Matthew Drexler, Benjamin Risk, James J Lah et al.

Conventional multimodal data integration methods provide a comprehensive assessment of the shared or unique structure within each individual data type but suffer from several limitations such as the inability to handle high-dimensional data and identify nonlinear structures. In this paper, we introduce DeepJIVE, a deep-learning approach to performing Joint and Individual Variance Explained (JIVE). We perform mathematical derivation and experimental validations using both synthetic and real-world 1D, 2D, and 3D datasets. Different strategies of achieving the identity and orthogonality constraints for DeepJIVE were explored, resulting in three viable loss functions. We found that DeepJIVE can successfully uncover joint and individual variations of multimodal datasets. Our application of DeepJIVE to the Alzheimer's Disease Neuroimaging Initiative (ADNI) also identified biologically plausible covariation patterns between the amyloid positron emission tomography (PET) and magnetic resonance (MR) images. In conclusion, the proposed DeepJIVE can be a useful tool for multimodal data analysis.

Shuai Huang, James J. Lah, Jason W. Allen et al.

Magnetic resonance (MR)-$T_2^*$ mapping is widely used to study hemorrhage, calcification and iron deposition in various clinical applications, it provides a direct and precise mapping of desired contrast in the tissue. However, the long acquisition time required by conventional 3D high-resolution $T_2^*$ mapping method causes discomfort to patients and introduces motion artifacts to reconstructed images, which limits its wider applicability.

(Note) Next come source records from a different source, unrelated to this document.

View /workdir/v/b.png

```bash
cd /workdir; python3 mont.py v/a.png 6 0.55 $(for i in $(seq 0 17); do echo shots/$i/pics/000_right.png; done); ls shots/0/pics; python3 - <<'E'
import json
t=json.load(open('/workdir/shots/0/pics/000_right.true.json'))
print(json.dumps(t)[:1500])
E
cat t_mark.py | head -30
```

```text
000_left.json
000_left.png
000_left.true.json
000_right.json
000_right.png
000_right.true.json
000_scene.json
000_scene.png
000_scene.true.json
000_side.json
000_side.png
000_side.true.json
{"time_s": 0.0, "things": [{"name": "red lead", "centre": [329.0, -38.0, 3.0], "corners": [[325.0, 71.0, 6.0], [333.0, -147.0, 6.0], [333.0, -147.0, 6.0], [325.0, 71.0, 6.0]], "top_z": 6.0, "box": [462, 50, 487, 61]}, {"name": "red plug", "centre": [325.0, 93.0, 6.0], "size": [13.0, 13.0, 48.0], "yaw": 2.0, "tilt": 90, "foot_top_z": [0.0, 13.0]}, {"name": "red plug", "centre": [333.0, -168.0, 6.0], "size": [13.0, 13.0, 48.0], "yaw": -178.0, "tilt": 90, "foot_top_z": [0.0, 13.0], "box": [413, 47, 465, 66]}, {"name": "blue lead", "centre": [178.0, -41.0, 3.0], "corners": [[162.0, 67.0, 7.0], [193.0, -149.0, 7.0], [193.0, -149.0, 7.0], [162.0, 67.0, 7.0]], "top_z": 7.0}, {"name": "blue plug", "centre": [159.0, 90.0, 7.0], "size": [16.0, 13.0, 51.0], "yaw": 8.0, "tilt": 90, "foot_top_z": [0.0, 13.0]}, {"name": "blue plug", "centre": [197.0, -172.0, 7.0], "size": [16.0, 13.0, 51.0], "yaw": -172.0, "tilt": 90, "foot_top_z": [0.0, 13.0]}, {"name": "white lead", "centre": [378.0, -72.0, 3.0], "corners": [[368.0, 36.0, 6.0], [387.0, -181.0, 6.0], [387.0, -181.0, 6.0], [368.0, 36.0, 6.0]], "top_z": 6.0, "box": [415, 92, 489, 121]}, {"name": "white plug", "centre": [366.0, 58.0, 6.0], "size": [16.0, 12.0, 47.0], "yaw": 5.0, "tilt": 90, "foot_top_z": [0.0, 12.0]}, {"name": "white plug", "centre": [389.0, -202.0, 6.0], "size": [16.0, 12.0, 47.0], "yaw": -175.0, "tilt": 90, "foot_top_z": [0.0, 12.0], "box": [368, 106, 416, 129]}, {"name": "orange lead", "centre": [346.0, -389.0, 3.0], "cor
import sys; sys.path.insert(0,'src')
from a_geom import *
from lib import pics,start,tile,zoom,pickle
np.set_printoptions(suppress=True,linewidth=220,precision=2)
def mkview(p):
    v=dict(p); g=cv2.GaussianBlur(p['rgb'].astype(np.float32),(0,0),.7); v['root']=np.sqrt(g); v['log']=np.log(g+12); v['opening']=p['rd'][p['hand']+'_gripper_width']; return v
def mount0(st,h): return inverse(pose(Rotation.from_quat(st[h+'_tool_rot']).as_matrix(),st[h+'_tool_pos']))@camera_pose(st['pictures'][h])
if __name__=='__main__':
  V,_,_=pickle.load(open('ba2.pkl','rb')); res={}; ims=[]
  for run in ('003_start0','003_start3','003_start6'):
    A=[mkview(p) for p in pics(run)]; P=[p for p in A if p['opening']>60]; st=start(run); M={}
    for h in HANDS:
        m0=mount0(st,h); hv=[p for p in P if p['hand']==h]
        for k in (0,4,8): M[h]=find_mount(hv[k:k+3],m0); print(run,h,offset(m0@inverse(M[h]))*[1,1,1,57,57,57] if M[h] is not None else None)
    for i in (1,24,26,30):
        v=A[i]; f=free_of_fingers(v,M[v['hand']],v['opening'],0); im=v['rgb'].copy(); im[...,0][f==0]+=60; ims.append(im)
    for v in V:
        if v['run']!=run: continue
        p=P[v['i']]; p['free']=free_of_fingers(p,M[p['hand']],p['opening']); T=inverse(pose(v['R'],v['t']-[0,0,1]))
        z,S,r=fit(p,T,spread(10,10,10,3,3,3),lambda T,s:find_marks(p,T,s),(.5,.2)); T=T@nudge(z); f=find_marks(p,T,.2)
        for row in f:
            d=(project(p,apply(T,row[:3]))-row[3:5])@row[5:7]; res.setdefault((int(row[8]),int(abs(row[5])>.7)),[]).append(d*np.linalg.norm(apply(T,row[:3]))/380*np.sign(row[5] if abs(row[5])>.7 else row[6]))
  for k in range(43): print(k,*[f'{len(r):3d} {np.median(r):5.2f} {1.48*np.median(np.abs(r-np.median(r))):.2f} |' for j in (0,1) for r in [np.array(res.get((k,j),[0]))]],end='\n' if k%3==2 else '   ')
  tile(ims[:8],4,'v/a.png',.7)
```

In this paper we address this issue by performing $T_2^*$ mapping from undersampled data using compressive sensing (CS). We formulate the reconstruction as a nonconvex problem that can be decomposed into two subproblems. They can be solved either separately via the standard approach or jointly via the alternating direction method of multipliers (ADMM). Compared to previous CS-based approaches that only apply sparse regularization on the spin density $\boldsymbol X_0$ and the relaxation rate $\boldsymbol R_2^*$, our formulation enforces additional sparse priors on the $T_2^*$-weighted images at multiple echoes to improve the reconstruction performance. We performed convergence analysis of the proposed algorithm, evaluated its performance on in vivo data, and studied the effects of different sampling schemes. Experimental results showed that the proposed joint-recovery approach generally outperforms the state-of-the-art method, especially in the low-sampling rate regime, making it a preferred choice to perform fast 3D $T_2^*$ mapping in practice. The framework adopted in this work can be easily extended to other problems arising from MR or other imaging modalities with non-linearly coupled variables.